Local agencies gear up for Angel Tree effort

TAHLEQUAH — Coordinators for Angel Tree programs are taking applications to ensure area children who are less fortunate have at least one gift to open on Christmas.

Amber Masters, of CREOKS Behavioral Health, is spearheading this year’s county-wide effort, with help from Kid Connections and Help-In-Crisis volunteers.

“We will be taking applications beginning Wednesday, Nov. 13, through Saturday, Nov. 16, at the CREOKS office, 711 S. Muskogee Ave.,” said Masters. “Wednesday through Friday, applications may be filled out between 9 a.m. and 6 p.m., and on Saturday from 10 a.m. to 2 p.m.”

Masters helped with Kid Connections’ Angel Tree efforts last year, and when the agency sold its building to Tahlequah Area Habitat for Humanity, she realized more help would be needed to get the 2013 project off the ground.

“I just kind of volunteered to take over the project as a volunteer [coordinator],” said Masters. “We’re going to have help from Kid Connections and Help-In-Crisis, but the central location will be CREOKS.”

Those being considered for Angel Tree applications range from birth to 16. Applicants must provide proof of income for all household members over age 18; proof of address in Cherokee County; a photo ID; clothing sizes for each child; and one to two reasonably-priced ideas for each child. Family monthly income guidelines are: one person, $1,149; two, $1,551; three, $1,953; four, $2,355; five, $2,757; six, $3,159; seven, $3,561; and eight, $3,963.

Masters hopes to have applications processed and trees distributed Monday, Nov. 18.

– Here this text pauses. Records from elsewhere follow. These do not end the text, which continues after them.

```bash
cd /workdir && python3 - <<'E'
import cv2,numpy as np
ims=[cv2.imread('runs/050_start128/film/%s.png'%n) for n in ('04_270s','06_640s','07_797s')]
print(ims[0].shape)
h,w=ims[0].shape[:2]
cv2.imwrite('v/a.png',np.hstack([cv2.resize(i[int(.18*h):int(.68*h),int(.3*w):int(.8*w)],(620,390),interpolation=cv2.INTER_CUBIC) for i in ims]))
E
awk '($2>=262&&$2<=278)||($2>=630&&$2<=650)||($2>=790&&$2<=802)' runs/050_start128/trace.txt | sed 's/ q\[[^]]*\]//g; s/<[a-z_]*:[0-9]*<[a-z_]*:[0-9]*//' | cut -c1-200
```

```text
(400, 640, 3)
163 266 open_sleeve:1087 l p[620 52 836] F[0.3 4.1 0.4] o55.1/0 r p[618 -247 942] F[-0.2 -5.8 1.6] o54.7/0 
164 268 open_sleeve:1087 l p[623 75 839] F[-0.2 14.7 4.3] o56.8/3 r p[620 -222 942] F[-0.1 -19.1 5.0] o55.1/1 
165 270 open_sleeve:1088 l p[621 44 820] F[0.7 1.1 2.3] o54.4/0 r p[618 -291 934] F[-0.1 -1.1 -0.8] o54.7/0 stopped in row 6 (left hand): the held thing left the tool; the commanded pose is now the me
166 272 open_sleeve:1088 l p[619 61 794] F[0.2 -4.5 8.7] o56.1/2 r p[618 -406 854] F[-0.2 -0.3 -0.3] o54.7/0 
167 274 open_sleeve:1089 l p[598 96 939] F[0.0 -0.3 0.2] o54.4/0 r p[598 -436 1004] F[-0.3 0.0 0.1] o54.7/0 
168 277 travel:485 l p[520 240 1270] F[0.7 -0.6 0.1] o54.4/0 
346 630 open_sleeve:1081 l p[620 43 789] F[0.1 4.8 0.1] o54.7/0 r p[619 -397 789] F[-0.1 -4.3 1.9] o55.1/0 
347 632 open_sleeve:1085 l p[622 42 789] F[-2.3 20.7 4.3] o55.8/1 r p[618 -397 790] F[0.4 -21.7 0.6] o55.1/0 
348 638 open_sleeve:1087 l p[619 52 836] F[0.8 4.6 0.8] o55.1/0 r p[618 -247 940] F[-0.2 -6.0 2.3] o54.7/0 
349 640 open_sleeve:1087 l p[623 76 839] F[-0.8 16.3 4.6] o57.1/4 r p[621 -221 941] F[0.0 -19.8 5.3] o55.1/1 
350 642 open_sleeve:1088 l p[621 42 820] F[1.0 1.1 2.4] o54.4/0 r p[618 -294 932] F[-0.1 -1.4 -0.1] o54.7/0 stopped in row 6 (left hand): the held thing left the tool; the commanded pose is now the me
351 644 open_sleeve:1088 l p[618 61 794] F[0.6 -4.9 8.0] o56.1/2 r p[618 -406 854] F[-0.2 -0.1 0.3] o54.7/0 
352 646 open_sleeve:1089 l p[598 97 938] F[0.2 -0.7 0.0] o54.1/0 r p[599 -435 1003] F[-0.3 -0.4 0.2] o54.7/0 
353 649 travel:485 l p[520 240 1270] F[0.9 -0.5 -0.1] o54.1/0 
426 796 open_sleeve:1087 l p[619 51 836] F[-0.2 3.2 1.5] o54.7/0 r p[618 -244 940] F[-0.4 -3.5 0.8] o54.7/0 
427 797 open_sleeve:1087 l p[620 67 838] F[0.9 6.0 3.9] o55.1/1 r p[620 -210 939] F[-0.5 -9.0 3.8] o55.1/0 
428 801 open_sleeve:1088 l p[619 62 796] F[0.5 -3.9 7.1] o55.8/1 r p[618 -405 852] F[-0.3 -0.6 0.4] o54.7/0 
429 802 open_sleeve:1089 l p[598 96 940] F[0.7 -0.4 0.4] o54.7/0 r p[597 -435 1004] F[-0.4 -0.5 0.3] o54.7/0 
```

“Walmart has agreed to have some, and NSU is adopting a tree, along with Century 21 and NeoHealth,” said Masters. “Honestly, we’re having a hard time getting entities to host trees this year.”

The Angel Tree project is a community initiative and is not funded by any single agency or grant funding.

“We welcome the participation of local businesses and community members,” said Masters.

“They can either adopt angels, make donations of toys, clothes or money, or host toy or clothing drives. Without the help of local businesses and community members, Angel Tree is not possible.”

Nearly 900 youngsters served in 2012

Last year, the project served 889 youth in Cherokee County.

“We’re hoping to have all the gifts purchased by Friday, Dec. 13, and have all gifts delivered by Wednesday, Dec. 18.,” said Masters. “This is a huge project, and we need all the volunteers we can get.”

Bridget Tobey, director of Kid Connections, said staff from the agency plans to volunteer again this year.

“We’ve been a part of that program for over 10 years,” said Tobey. “But, since we sold our building, we just don’t have the room or the staff to house it. That said, we’ll be helping with applications to getting the trees ready, to shopping for and delivering gifts.”

Sarah Franke, of Help-In-Crisis, said the agency’s Angel Tree project is two-pronged.

“We have our own, which serves children in our shelter and the Helping You Grow clients,” said Franke. “Generally, that amounts to between 70-100 angels. We also help with the county-wide project. Often people who have gone through our agency a year ago will seek this program out, so it’s helpful to have familiar faces from HIC taking the applications. We will also be bringing a translator to CREOKS during the application period, to help with families that don’t speak English.”

The Cherokee Nation has its own project, known now as Angels of the Cherokee. It provides gifts for Cherokee children who live within the tribe’s 14-county jurisdiction. Last year, more than 2,000 children were served.

The Cherokee Nation began taking applications Monday, and will continue through 5 p.m. Friday, at the W.W. Keeler Complex, 17675 S. Muskogee Ave. Children must be 16 or younger to qualify.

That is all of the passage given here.